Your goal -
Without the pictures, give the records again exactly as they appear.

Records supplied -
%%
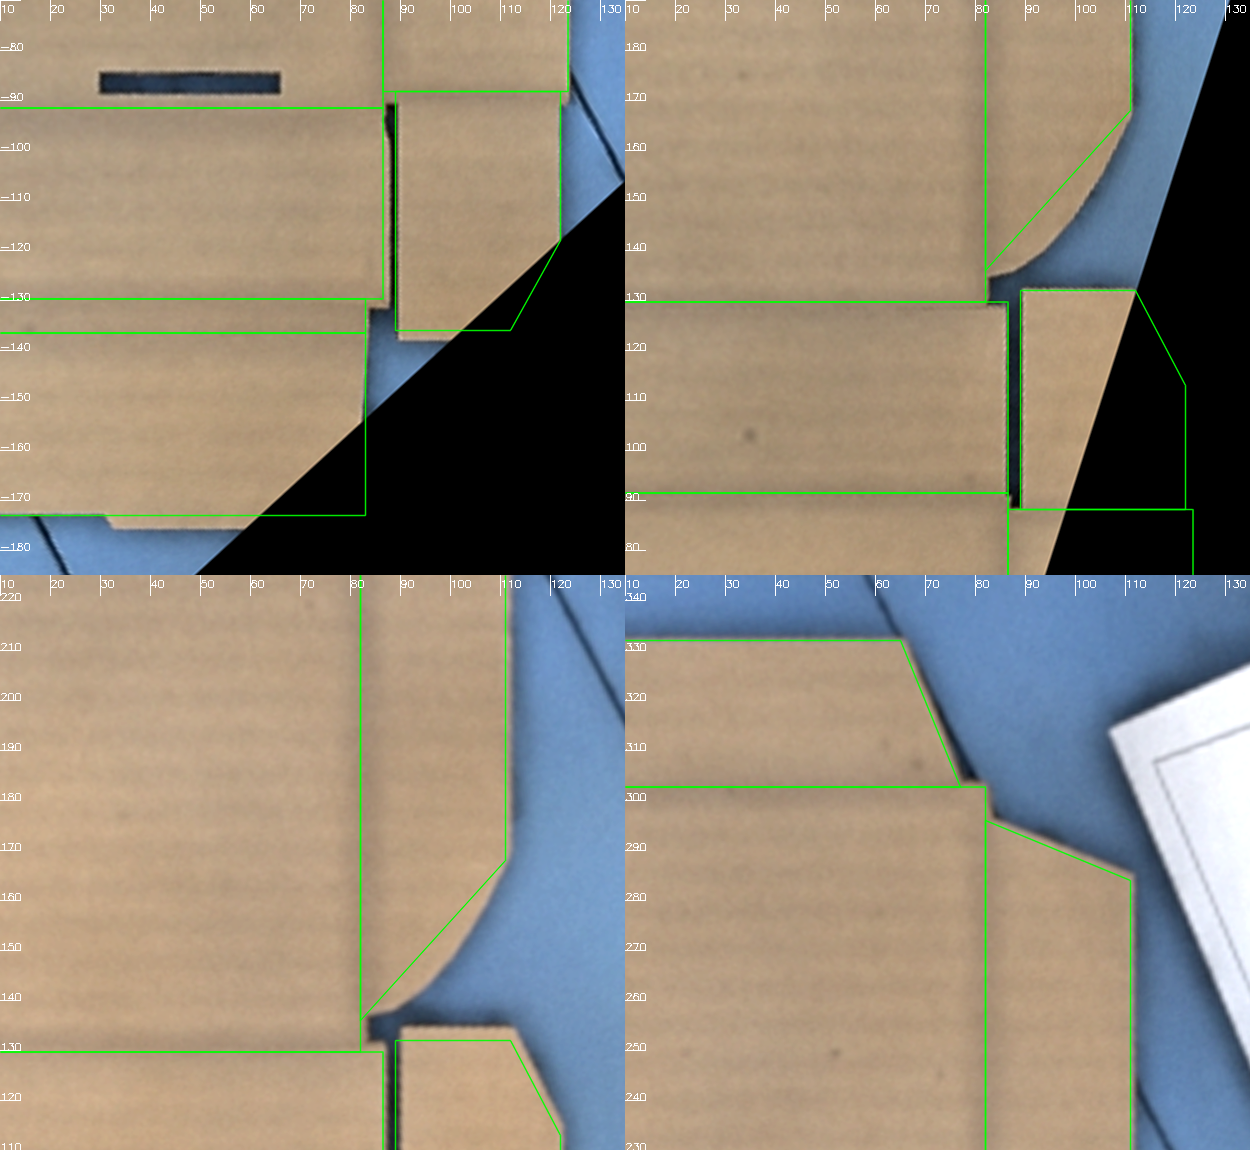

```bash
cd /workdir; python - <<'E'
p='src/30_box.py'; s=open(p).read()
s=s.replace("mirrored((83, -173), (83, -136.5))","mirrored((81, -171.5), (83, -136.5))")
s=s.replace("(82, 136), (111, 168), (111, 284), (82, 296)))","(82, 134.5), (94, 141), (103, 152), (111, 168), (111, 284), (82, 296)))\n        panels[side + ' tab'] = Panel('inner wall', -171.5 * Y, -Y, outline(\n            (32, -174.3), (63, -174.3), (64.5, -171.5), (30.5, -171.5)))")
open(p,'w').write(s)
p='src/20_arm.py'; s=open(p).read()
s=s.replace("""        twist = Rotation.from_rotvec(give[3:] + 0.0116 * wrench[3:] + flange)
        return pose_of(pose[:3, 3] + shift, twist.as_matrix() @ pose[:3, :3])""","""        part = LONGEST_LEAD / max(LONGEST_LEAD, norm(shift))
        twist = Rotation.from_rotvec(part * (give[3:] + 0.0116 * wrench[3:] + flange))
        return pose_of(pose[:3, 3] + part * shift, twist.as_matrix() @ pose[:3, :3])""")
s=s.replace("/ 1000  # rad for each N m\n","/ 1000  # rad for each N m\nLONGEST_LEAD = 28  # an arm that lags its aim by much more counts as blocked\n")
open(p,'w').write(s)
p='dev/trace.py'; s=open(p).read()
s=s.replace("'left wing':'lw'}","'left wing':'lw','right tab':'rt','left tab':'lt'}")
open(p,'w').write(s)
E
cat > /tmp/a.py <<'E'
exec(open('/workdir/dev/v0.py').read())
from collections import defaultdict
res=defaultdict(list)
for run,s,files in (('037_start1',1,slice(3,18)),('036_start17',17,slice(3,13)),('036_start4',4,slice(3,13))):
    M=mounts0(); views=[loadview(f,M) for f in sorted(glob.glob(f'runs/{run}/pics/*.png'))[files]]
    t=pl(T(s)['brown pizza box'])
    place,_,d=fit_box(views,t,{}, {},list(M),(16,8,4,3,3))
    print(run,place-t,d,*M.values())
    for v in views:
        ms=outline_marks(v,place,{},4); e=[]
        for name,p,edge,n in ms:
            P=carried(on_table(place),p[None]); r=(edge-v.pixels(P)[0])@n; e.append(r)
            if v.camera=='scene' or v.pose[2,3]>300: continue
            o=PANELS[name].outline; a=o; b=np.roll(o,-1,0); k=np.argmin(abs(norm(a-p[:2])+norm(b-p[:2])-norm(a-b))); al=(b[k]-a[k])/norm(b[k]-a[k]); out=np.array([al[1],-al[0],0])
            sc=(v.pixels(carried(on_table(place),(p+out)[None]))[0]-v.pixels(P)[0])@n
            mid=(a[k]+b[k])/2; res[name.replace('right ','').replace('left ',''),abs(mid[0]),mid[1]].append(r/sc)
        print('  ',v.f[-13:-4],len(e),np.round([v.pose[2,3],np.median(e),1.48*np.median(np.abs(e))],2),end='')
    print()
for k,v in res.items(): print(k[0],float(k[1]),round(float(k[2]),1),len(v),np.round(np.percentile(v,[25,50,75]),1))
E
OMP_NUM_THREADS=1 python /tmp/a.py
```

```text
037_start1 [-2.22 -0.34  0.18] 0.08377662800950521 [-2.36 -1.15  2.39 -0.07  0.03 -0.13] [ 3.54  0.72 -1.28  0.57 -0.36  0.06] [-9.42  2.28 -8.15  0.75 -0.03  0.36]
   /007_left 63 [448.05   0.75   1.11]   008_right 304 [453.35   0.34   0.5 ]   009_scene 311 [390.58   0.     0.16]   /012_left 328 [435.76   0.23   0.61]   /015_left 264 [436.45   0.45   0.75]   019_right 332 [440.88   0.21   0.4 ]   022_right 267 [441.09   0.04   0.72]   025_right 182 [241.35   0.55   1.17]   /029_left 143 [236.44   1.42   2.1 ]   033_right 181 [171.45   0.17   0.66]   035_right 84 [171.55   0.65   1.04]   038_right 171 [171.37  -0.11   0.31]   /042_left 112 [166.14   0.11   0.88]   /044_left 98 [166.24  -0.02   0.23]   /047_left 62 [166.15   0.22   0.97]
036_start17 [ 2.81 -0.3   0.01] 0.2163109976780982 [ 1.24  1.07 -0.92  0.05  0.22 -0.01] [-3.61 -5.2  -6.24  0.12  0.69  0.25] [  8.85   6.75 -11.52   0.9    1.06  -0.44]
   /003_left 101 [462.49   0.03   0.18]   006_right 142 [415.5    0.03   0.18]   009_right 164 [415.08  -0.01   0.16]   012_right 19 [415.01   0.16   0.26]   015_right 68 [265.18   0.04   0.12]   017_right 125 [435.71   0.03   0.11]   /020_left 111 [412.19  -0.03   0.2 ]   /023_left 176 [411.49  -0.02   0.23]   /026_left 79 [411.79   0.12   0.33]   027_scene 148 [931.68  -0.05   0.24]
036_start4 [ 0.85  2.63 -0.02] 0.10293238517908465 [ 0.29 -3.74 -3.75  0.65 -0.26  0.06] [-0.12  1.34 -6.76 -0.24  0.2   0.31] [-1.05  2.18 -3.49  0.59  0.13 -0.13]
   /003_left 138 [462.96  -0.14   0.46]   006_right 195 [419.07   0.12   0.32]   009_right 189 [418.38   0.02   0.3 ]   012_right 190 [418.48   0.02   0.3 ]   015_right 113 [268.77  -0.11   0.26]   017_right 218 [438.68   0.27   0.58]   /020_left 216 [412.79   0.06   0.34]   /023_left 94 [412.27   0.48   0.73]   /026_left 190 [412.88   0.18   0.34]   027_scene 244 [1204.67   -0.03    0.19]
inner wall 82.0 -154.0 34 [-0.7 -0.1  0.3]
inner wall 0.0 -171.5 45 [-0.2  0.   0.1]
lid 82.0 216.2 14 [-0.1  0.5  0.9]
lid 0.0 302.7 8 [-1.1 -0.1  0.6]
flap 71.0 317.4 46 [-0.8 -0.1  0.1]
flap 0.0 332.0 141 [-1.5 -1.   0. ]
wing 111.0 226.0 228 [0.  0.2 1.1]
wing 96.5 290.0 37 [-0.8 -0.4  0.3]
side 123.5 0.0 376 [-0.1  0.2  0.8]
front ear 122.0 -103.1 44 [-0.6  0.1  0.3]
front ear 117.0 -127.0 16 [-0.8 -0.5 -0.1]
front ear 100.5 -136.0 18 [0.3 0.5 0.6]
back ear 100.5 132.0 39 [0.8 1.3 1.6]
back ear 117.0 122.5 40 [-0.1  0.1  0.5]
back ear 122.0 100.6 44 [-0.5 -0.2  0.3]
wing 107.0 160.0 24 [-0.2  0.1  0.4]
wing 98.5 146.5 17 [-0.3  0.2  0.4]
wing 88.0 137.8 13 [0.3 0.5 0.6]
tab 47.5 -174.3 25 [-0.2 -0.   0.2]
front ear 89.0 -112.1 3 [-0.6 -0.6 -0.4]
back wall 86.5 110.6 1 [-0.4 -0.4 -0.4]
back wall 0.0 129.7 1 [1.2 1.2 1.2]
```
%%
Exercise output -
```bash
cd /workdir; python - <<'E'
p='src/30_box.py'; s=open(p).read()
s=s.replace("mirrored((83, -173), (83, -136.5))","mirrored((81, -171.5), (83, -136.5))")
s=s.replace("(82, 136), (111, 168), (111, 284), (82, 296)))","(82, 134.5), (94, 141), (103, 152), (111, 168), (111, 284), (82, 296)))\n        panels[side + ' tab'] = Panel('inner wall', -171.5 * Y, -Y, outline(\n            (32, -174.3), (63, -174.3), (64.5, -171.5), (30.5, -171.5)))")
open(p,'w').write(s)
p='src/20_arm.py'; s=open(p).read()
s=s.replace("""        twist = Rotation.from_rotvec(give[3:] + 0.0116 * wrench[3:] + flange)
        return pose_of(pose[:3, 3] + shift, twist.as_matrix() @ pose[:3, :3])""","""        part = LONGEST_LEAD / max(LONGEST_LEAD, norm(shift))
        twist = Rotation.from_rotvec(part * (give[3:] + 0.0116 * wrench[3:] + flange))
        return pose_of(pose[:3, 3] + part * shift, twist.as_matrix() @ pose[:3, :3])""")
s=s.replace("/ 1000  # rad for each N m\n","/ 1000  # rad for each N m\nLONGEST_LEAD = 28  # an arm that lags its aim by much more counts as blocked\n")
open(p,'w').write(s)
p='dev/trace.py'; s=open(p).read()
s=s.replace("'left wing':'lw'}","'left wing':'lw','right tab':'rt','left tab':'lt'}")
open(p,'w').write(s)
E
cat > /tmp/a.py <<'E'
exec(open('/workdir/dev/v0.py').read())
from collections import defaultdict
res=defaultdict(list)
for run,s,files in (('037_start1',1,slice(3,18)),('036_start17',17,slice(3,13)),('036_start4',4,slice(3,13))):
    M=mounts0(); views=[loadview(f,M) for f in sorted(glob.glob(f'runs/{run}/pics/*.png'))[files]]
    t=pl(T(s)['brown pizza box'])
    place,_,d=fit_box(views,t,{}, {},list(M),(16,8,4,3,3))
    print(run,place-t,d,*M.values())
    for v in views:
        ms=outline_marks(v,place,{},4); e=[]
        for name,p,edge,n in ms:
            P=carried(on_table(place),p[None]); r=(edge-v.pixels(P)[0])@n; e.append(r)
            if v.camera=='scene' or v.pose[2,3]>300: continue
            o=PANELS[name].outline; a=o; b=np.roll(o,-1,0); k=np.argmin(abs(norm(a-p[:2])+norm(b-p[:2])-norm(a-b))); al=(b[k]-a[k])/norm(b[k]-a[k]); out=np.array([al[1],-al[0],0])
            sc=(v.pixels(carried(on_table(place),(p+out)[None]))[0]-v.pixels(P)[0])@n
            mid=(a[k]+b[k])/2; res[name.replace('right ','').replace('left ',''),abs(mid[0]),mid[1]].append(r/sc)
        print('  ',v.f[-13:-4],len(e),np.round([v.pose[2,3],np.median(e),1.48*np.median(np.abs(e))],2),end='')
    print()
for k,v in res.items(): print(k[0],float(k[1]),round(float(k[2]),1),len(v),np.round(np.percentile(v,[25,50,75]),1))
E
OMP_NUM_THREADS=1 python /tmp/a.py
```

```text
037_start1 [-2.22 -0.34  0.18] 0.08377662800950521 [-2.36 -1.15  2.39 -0.07  0.03 -0.13] [ 3.54  0.72 -1.28  0.57 -0.36  0.06] [-9.42  2.28 -8.15  0.75 -0.03  0.36]
   /007_left 63 [448.05   0.75   1.11]   008_right 304 [453.35   0.34   0.5 ]   009_scene 311 [390.58   0.     0.16]   /012_left 328 [435.76   0.23   0.61]   /015_left 264 [436.45   0.45   0.75]   019_right 332 [440.88   0.21   0.4 ]   022_right 267 [441.09   0.04   0.72]   025_right 182 [241.35   0.55   1.17]   /029_left 143 [236.44   1.42   2.1 ]   033_right 181 [171.45   0.17   0.66]   035_right 84 [171.55   0.65   1.04]   038_right 171 [171.37  -0.11   0.31]   /042_left 112 [166.14   0.11   0.88]   /044_left 98 [166.24  -0.02   0.23]   /047_left 62 [166.15   0.22   0.97]
036_start17 [ 2.81 -0.3   0.01] 0.2163109976780982 [ 1.24  1.07 -0.92  0.05  0.22 -0.01] [-3.61 -5.2  -6.24  0.12  0.69  0.25] [  8.85   6.75 -11.52   0.9    1.06  -0.44]
   /003_left 101 [462.49   0.03   0.18]   006_right 142 [415.5    0.03   0.18]   009_right 164 [415.08  -0.01   0.16]   012_right 19 [415.01   0.16   0.26]   015_right 68 [265.18   0.04   0.12]   017_right 125 [435.71   0.03   0.11]   /020_left 111 [412.19  -0.03   0.2 ]   /023_left 176 [411.49  -0.02   0.23]   /026_left 79 [411.79   0.12   0.33]   027_scene 148 [931.68  -0.05   0.24]
036_start4 [ 0.85  2.63 -0.02] 0.10293238517908465 [ 0.29 -3.74 -3.75  0.65 -0.26  0.06] [-0.12  1.34 -6.76 -0.24  0.2   0.31] [-1.05  2.18 -3.49  0.59  0.13 -0.13]
   /003_left 138 [462.96  -0.14   0.46]   006_right 195 [419.07   0.12   0.32]   009_right 189 [418.38   0.02   0.3 ]   012_right 190 [418.48   0.02   0.3 ]   015_right 113 [268.77  -0.11   0.26]   017_right 218 [438.68   0.27   0.58]   /020_left 216 [412.79   0.06   0.34]   /023_left 94 [412.27   0.48   0.73]   /026_left 190 [412.88   0.18   0.34]   027_scene 244 [1204.67   -0.03    0.19]
inner wall 82.0 -154.0 34 [-0.7 -0.1  0.3]
inner wall 0.0 -171.5 45 [-0.2  0.   0.1]
lid 82.0 216.2 14 [-0.1  0.5  0.9]
lid 0.0 302.7 8 [-1.1 -0.1  0.6]
flap 71.0 317.4 46 [-0.8 -0.1  0.1]
flap 0.0 332.0 141 [-1.5 -1.   0. ]
wing 111.0 226.0 228 [0.  0.2 1.1]
wing 96.5 290.0 37 [-0.8 -0.4  0.3]
side 123.5 0.0 376 [-0.1  0.2  0.8]
front ear 122.0 -103.1 44 [-0.6  0.1  0.3]
front ear 117.0 -127.0 16 [-0.8 -0.5 -0.1]
front ear 100.5 -136.0 18 [0.3 0.5 0.6]
back ear 100.5 132.0 39 [0.8 1.3 1.6]
back ear 117.0 122.5 40 [-0.1  0.1  0.5]
back ear 122.0 100.6 44 [-0.5 -0.2  0.3]
wing 107.0 160.0 24 [-0.2  0.1  0.4]
wing 98.5 146.5 17 [-0.3  0.2  0.4]
wing 88.0 137.8 13 [0.3 0.5 0.6]
tab 47.5 -174.3 25 [-0.2 -0.   0.2]
front ear 89.0 -112.1 3 [-0.6 -0.6 -0.4]
back wall 86.5 110.6 1 [-0.4 -0.4 -0.4]
back wall 0.0 129.7 1 [1.2 1.2 1.2]
```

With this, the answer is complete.